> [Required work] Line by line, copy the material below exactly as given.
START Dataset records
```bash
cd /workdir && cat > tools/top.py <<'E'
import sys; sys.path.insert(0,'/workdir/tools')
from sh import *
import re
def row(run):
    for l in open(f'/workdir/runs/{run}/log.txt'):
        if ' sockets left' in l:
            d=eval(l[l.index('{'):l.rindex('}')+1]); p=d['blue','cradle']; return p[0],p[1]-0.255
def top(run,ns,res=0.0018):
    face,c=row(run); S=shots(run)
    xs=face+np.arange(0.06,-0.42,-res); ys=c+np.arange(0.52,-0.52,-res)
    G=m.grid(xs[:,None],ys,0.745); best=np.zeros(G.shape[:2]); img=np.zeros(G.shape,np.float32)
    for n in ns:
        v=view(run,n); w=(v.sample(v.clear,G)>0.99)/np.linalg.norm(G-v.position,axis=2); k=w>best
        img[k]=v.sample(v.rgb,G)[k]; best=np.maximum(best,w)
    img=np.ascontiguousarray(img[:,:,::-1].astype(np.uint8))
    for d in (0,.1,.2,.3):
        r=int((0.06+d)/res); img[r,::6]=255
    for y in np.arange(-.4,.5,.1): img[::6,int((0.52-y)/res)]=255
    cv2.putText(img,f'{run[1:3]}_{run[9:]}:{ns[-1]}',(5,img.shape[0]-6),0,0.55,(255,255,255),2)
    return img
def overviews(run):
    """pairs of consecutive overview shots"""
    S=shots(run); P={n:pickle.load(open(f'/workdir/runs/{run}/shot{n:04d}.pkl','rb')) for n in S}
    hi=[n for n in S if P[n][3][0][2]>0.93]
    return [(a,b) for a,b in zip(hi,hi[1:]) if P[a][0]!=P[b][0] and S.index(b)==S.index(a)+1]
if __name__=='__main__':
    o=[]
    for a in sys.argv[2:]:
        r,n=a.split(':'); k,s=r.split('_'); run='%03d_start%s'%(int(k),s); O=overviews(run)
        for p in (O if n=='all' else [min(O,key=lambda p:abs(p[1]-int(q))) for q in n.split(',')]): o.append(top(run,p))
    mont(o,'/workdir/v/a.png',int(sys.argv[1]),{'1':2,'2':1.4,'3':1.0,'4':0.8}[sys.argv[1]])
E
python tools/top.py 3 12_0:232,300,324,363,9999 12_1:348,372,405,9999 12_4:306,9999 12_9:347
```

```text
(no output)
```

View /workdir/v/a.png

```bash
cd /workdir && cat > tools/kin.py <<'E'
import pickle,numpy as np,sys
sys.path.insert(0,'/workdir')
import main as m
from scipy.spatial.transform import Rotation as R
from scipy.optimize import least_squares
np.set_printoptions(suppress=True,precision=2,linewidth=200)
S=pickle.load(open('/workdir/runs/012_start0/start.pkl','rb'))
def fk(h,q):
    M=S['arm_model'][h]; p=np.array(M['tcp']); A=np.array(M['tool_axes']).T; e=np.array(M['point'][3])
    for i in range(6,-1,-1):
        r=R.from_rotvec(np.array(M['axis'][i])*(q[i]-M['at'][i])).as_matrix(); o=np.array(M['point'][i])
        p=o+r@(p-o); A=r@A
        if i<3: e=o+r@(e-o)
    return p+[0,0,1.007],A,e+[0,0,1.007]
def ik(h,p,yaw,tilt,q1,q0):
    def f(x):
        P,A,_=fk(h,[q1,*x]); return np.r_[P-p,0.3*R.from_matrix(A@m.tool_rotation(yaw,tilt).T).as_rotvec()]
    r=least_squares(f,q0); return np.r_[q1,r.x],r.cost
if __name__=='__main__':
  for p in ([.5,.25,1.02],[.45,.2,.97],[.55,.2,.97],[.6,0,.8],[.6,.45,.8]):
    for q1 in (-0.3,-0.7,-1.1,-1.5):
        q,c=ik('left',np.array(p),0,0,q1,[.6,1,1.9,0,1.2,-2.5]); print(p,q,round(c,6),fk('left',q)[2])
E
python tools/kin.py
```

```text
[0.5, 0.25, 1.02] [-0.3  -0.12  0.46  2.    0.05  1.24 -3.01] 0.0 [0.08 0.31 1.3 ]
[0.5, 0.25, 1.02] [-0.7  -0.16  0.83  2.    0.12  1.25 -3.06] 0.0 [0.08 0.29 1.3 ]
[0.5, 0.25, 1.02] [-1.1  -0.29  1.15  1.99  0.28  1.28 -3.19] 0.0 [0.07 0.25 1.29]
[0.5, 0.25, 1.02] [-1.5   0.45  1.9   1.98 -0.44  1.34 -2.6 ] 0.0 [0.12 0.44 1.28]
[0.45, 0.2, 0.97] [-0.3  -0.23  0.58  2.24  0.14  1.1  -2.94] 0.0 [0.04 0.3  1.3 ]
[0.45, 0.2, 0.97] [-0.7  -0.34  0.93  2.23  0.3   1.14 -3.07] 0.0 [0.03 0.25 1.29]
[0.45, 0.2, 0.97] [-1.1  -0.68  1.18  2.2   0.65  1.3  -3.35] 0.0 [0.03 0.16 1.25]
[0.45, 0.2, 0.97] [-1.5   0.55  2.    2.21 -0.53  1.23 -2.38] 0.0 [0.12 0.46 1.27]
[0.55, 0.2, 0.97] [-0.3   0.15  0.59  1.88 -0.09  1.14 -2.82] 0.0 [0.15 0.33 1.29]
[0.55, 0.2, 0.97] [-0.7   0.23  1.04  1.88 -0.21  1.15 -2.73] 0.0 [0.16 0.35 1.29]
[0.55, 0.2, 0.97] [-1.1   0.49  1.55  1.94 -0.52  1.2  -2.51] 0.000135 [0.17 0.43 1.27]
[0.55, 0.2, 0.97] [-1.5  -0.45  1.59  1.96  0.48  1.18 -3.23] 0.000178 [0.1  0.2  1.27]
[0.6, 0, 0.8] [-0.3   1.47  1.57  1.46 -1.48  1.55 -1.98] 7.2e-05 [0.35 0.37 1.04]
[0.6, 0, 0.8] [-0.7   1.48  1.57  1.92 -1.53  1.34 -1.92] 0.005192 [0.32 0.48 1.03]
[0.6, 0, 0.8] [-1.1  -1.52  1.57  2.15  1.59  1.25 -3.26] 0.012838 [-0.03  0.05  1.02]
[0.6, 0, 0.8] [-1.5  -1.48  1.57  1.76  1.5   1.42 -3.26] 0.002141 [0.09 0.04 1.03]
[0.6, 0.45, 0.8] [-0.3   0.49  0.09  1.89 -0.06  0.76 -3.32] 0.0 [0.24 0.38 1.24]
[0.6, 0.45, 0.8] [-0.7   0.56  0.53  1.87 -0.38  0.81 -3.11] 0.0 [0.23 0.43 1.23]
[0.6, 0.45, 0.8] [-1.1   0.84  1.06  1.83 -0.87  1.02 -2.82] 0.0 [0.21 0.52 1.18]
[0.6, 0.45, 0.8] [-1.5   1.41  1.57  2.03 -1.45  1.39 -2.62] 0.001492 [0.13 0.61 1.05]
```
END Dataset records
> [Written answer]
```bash
cd /workdir && cat > tools/top.py <<'E'
import sys; sys.path.insert(0,'/workdir/tools')
from sh import *
import re
def row(run):
    for l in open(f'/workdir/runs/{run}/log.txt'):
        if ' sockets left' in l:
            d=eval(l[l.index('{'):l.rindex('}')+1]); p=d['blue','cradle']; return p[0],p[1]-0.255
def top(run,ns,res=0.0018):
    face,c=row(run); S=shots(run)
    xs=face+np.arange(0.06,-0.42,-res); ys=c+np.arange(0.52,-0.52,-res)
    G=m.grid(xs[:,None],ys,0.745); best=np.zeros(G.shape[:2]); img=np.zeros(G.shape,np.float32)
    for n in ns:
        v=view(run,n); w=(v.sample(v.clear,G)>0.99)/np.linalg.norm(G-v.position,axis=2); k=w>best
        img[k]=v.sample(v.rgb,G)[k]; best=np.maximum(best,w)
    img=np.ascontiguousarray(img[:,:,::-1].astype(np.uint8))
    for d in (0,.1,.2,.3):
        r=int((0.06+d)/res); img[r,::6]=255
    for y in np.arange(-.4,.5,.1): img[::6,int((0.52-y)/res)]=255
    cv2.putText(img,f'{run[1:3]}_{run[9:]}:{ns[-1]}',(5,img.shape[0]-6),0,0.55,(255,255,255),2)
    return img
def overviews(run):
    """pairs of consecutive overview shots"""
    S=shots(run); P={n:pickle.load(open(f'/workdir/runs/{run}/shot{n:04d}.pkl','rb')) for n in S}
    hi=[n for n in S if P[n][3][0][2]>0.93]
    return [(a,b) for a,b in zip(hi,hi[1:]) if P[a][0]!=P[b][0] and S.index(b)==S.index(a)+1]
if __name__=='__main__':
    o=[]
    for a in sys.argv[2:]:
        r,n=a.split(':'); k,s=r.split('_'); run='%03d_start%s'%(int(k),s); O=overviews(run)
        for p in (O if n=='all' else [min(O,key=lambda p:abs(p[1]-int(q))) for q in n.split(',')]): o.append(top(run,p))
    mont(o,'/workdir/v/a.png',int(sys.argv[1]),{'1':2,'2':1.4,'3':1.0,'4':0.8}[sys.argv[1]])
E
python tools/top.py 3 12_0:232,300,324,363,9999 12_1:348,372,405,9999 12_4:306,9999 12_9:347
```

```text
(no output)
```

View /workdir/v/a.png

```bash
cd /workdir && cat > tools/kin.py <<'E'
import pickle,numpy as np,sys
sys.path.insert(0,'/workdir')
import main as m
from scipy.spatial.transform import Rotation as R
from scipy.optimize import least_squares
np.set_printoptions(suppress=True,precision=2,linewidth=200)
S=pickle.load(open('/workdir/runs/012_start0/start.pkl','rb'))
def fk(h,q):
    M=S['arm_model'][h]; p=np.array(M['tcp']); A=np.array(M['tool_axes']).T; e=np.array(M['point'][3])
    for i in range(6,-1,-1):
        r=R.from_rotvec(np.array(M['axis'][i])*(q[i]-M['at'][i])).as_matrix(); o=np.array(M['point'][i])
        p=o+r@(p-o); A=r@A
        if i<3: e=o+r@(e-o)
    return p+[0,0,1.007],A,e+[0,0,1.007]
def ik(h,p,yaw,tilt,q1,q0):
    def f(x):
        P,A,_=fk(h,[q1,*x]); return np.r_[P-p,0.3*R.from_matrix(A@m.tool_rotation(yaw,tilt).T).as_rotvec()]
    r=least_squares(f,q0); return np.r_[q1,r.x],r.cost
if __name__=='__main__':
  for p in ([.5,.25,1.02],[.45,.2,.97],[.55,.2,.97],[.6,0,.8],[.6,.45,.8]):
    for q1 in (-0.3,-0.7,-1.1,-1.5):
        q,c=ik('left',np.array(p),0,0,q1,[.6,1,1.9,0,1.2,-2.5]); print(p,q,round(c,6),fk('left',q)[2])
E
python tools/kin.py
```

```text
[0.5, 0.25, 1.02] [-0.3  -0.12  0.46  2.    0.05  1.24 -3.01] 0.0 [0.08 0.31 1.3 ]
[0.5, 0.25, 1.02] [-0.7  -0.16  0.83  2.    0.12  1.25 -3.06] 0.0 [0.08 0.29 1.3 ]
[0.5, 0.25, 1.02] [-1.1  -0.29  1.15  1.99  0.28  1.28 -3.19] 0.0 [0.07 0.25 1.29]
[0.5, 0.25, 1.02] [-1.5   0.45  1.9   1.98 -0.44  1.34 -2.6 ] 0.0 [0.12 0.44 1.28]
[0.45, 0.2, 0.97] [-0.3  -0.23  0.58  2.24  0.14  1.1  -2.94] 0.0 [0.04 0.3  1.3 ]
[0.45, 0.2, 0.97] [-0.7  -0.34  0.93  2.23  0.3   1.14 -3.07] 0.0 [0.03 0.25 1.29]
[0.45, 0.2, 0.97] [-1.1  -0.68  1.18  2.2   0.65  1.3  -3.35] 0.0 [0.03 0.16 1.25]
[0.45, 0.2, 0.97] [-1.5   0.55  2.    2.21 -0.53  1.23 -2.38] 0.0 [0.12 0.46 1.27]
[0.55, 0.2, 0.97] [-0.3   0.15  0.59  1.88 -0.09  1.14 -2.82] 0.0 [0.15 0.33 1.29]
[0.55, 0.2, 0.97] [-0.7   0.23  1.04  1.88 -0.21  1.15 -2.73] 0.0 [0.16 0.35 1.29]
[0.55, 0.2, 0.97] [-1.1   0.49  1.55  1.94 -0.52  1.2  -2.51] 0.000135 [0.17 0.43 1.27]
[0.55, 0.2, 0.97] [-1.5  -0.45  1.59  1.96  0.48  1.18 -3.23] 0.000178 [0.1  0.2  1.27]
[0.6, 0, 0.8] [-0.3   1.47  1.57  1.46 -1.48  1.55 -1.98] 7.2e-05 [0.35 0.37 1.04]
[0.6, 0, 0.8] [-0.7   1.48  1.57  1.92 -1.53  1.34 -1.92] 0.005192 [0.32 0.48 1.03]
[0.6, 0, 0.8] [-1.1  -1.52  1.57  2.15  1.59  1.25 -3.26] 0.012838 [-0.03  0.05  1.02]
[0.6, 0, 0.8] [-1.5  -1.48  1.57  1.76  1.5   1.42 -3.26] 0.002141 [0.09 0.04 1.03]
[0.6, 0.45, 0.8] [-0.3   0.49  0.09  1.89 -0.06  0.76 -3.32] 0.0 [0.24 0.38 1.24]
[0.6, 0.45, 0.8] [-0.7   0.56  0.53  1.87 -0.38  0.81 -3.11] 0.0 [0.23 0.43 1.23]
[0.6, 0.45, 0.8] [-1.1   0.84  1.06  1.83 -0.87  1.02 -2.82] 0.0 [0.21 0.52 1.18]
[0.6, 0.45, 0.8] [-1.5   1.41  1.57  2.03 -1.45  1.39 -2.62] 0.001492 [0.13 0.61 1.05]
```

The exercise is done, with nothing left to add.